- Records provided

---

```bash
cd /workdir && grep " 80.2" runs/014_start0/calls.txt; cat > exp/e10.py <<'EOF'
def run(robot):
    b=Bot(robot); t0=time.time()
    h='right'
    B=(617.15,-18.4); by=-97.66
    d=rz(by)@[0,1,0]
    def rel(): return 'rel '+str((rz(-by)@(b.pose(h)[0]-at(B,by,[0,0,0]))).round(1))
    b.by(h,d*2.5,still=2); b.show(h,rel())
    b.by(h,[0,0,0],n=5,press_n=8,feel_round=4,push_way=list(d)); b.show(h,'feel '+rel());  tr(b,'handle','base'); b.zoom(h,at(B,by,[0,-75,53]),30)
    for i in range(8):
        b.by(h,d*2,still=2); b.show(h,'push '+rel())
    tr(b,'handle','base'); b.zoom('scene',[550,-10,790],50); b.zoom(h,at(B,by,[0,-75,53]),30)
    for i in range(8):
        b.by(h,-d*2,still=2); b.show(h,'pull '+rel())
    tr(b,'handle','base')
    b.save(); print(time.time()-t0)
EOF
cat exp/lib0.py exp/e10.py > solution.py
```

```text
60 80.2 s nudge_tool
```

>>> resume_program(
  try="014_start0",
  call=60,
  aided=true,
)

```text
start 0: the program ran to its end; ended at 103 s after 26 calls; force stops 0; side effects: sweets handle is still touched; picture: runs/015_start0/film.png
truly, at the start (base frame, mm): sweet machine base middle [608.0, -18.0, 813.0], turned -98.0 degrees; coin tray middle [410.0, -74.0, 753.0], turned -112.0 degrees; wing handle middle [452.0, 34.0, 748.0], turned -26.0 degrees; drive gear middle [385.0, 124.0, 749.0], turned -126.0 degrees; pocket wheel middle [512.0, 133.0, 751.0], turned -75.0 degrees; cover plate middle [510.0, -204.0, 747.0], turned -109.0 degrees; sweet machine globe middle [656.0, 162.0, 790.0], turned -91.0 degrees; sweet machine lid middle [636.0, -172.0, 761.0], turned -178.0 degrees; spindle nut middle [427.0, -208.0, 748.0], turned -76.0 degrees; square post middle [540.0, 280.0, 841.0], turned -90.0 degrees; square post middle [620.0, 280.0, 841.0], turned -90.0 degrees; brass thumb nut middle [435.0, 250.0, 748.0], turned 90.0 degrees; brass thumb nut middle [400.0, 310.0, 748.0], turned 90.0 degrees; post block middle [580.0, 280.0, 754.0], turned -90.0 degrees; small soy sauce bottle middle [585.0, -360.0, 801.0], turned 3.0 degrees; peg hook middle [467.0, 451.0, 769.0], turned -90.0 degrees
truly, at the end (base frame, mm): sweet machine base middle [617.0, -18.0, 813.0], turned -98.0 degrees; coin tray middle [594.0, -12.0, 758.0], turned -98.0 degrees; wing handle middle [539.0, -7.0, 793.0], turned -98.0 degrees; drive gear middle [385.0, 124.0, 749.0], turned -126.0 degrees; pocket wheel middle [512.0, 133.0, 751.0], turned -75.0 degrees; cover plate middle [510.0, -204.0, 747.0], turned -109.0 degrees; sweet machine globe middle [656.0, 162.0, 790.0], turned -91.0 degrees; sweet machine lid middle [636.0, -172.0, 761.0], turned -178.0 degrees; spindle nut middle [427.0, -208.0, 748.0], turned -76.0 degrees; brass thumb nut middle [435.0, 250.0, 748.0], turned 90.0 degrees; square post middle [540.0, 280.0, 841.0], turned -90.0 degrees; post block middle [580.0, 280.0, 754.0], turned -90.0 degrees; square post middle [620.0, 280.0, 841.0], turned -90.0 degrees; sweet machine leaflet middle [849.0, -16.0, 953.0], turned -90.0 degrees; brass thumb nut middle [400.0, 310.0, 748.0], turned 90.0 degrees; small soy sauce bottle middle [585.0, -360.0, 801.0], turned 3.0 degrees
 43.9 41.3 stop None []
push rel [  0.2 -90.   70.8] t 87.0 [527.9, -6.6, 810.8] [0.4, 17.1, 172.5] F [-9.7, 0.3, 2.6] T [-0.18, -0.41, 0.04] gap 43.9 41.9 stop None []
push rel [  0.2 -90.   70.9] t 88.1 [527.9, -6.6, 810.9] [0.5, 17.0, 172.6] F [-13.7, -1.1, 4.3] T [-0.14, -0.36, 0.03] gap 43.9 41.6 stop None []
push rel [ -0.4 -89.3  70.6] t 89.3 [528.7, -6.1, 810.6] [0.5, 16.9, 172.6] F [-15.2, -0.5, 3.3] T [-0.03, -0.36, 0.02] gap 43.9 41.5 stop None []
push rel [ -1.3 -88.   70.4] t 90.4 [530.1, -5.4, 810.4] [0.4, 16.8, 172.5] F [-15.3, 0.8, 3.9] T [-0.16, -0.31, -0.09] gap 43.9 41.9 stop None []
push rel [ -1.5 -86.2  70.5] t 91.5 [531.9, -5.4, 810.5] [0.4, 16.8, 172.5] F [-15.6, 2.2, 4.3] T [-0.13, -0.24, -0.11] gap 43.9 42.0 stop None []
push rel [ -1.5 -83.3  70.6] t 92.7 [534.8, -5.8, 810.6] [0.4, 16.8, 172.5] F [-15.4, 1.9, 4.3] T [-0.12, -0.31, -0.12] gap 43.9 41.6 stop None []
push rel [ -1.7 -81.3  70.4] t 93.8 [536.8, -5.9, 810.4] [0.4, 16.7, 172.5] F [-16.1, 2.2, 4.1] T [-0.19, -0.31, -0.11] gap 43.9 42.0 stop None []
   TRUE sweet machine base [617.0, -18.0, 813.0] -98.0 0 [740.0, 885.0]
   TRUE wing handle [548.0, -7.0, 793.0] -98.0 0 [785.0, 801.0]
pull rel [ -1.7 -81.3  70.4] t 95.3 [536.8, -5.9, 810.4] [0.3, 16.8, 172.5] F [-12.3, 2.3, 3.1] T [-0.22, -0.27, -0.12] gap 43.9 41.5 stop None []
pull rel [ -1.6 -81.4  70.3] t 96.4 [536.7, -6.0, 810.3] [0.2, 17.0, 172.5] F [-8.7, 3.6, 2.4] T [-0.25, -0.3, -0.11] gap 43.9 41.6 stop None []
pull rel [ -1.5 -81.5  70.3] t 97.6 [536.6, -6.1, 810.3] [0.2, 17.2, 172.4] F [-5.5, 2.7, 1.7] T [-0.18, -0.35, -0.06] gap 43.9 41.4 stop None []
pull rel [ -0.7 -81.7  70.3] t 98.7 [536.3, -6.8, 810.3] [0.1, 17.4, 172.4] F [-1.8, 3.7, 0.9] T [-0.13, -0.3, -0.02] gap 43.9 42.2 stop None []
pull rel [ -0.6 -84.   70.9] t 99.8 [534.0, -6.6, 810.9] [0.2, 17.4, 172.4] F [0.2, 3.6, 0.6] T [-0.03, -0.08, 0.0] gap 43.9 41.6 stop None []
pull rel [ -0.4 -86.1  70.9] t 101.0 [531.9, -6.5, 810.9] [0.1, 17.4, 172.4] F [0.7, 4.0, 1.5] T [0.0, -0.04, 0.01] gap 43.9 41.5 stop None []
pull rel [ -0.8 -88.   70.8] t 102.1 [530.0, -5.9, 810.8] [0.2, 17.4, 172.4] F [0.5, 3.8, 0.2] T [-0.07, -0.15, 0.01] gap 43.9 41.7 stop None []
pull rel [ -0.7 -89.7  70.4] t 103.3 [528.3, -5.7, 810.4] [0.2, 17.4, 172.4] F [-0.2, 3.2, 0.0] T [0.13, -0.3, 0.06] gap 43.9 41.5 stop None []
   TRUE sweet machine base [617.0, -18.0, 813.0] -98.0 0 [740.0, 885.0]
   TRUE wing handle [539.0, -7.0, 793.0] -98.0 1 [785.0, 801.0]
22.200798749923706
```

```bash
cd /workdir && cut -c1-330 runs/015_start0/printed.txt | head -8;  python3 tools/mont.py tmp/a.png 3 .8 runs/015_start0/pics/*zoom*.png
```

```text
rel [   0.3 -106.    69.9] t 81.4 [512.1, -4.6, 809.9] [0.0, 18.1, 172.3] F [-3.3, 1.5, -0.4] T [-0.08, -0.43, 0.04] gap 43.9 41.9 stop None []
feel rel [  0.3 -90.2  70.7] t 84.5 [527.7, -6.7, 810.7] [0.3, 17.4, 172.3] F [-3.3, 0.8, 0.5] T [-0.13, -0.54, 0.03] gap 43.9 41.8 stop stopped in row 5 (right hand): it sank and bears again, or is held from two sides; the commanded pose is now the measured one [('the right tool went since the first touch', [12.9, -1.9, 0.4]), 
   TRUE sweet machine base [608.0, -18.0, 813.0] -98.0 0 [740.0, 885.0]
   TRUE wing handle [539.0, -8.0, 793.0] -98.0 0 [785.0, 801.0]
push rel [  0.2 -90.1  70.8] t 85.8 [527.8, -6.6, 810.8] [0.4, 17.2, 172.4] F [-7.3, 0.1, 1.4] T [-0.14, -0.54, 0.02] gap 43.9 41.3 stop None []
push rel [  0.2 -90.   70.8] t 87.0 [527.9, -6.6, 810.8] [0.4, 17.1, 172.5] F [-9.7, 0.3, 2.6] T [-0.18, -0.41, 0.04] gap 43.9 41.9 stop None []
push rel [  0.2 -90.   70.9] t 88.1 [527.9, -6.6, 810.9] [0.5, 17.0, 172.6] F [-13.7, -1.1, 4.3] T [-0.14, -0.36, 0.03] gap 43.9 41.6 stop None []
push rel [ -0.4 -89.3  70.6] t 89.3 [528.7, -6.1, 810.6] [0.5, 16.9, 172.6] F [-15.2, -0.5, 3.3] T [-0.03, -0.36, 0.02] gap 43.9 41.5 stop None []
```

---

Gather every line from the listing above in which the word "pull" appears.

        b.by(h,-d*2,still=2); b.show(h,'pull '+rel())
pull rel [ -1.7 -81.3  70.4] t 95.3 [536.8, -5.9, 810.4] [0.3, 16.8, 172.5] F [-12.3, 2.3, 3.1] T [-0.22, -0.27, -0.12] gap 43.9 41.5 stop None []
pull rel [ -1.6 -81.4  70.3] t 96.4 [536.7, -6.0, 810.3] [0.2, 17.0, 172.5] F [-8.7, 3.6, 2.4] T [-0.25, -0.3, -0.11] gap 43.9 41.6 stop None []
pull rel [ -1.5 -81.5  70.3] t 97.6 [536.6, -6.1, 810.3] [0.2, 17.2, 172.4] F [-5.5, 2.7, 1.7] T [-0.18, -0.35, -0.06] gap 43.9 41.4 stop None []
pull rel [ -0.7 -81.7  70.3] t 98.7 [536.3, -6.8, 810.3] [0.1, 17.4, 172.4] F [-1.8, 3.7, 0.9] T [-0.13, -0.3, -0.02] gap 43.9 42.2 stop None []
pull rel [ -0.6 -84.   70.9] t 99.8 [534.0, -6.6, 810.9] [0.2, 17.4, 172.4] F [0.2, 3.6, 0.6] T [-0.03, -0.08, 0.0] gap 43.9 41.6 stop None []
pull rel [ -0.4 -86.1  70.9] t 101.0 [531.9, -6.5, 810.9] [0.1, 17.4, 172.4] F [0.7, 4.0, 1.5] T [0.0, -0.04, 0.01] gap 43.9 41.5 stop None []
pull rel [ -0.8 -88.   70.8] t 102.1 [530.0, -5.9, 810.8] [0.2, 17.4, 172.4] F [0.5, 3.8, 0.2] T [-0.07, -0.15, 0.01] gap 43.9 41.7 stop None []
pull rel [ -0.7 -89.7  70.4] t 103.3 [528.3, -5.7, 810.4] [0.2, 17.4, 172.4] F [-0.2, 3.2, 0.0] T [0.13, -0.3, 0.06] gap 43.9 41.5 stop None []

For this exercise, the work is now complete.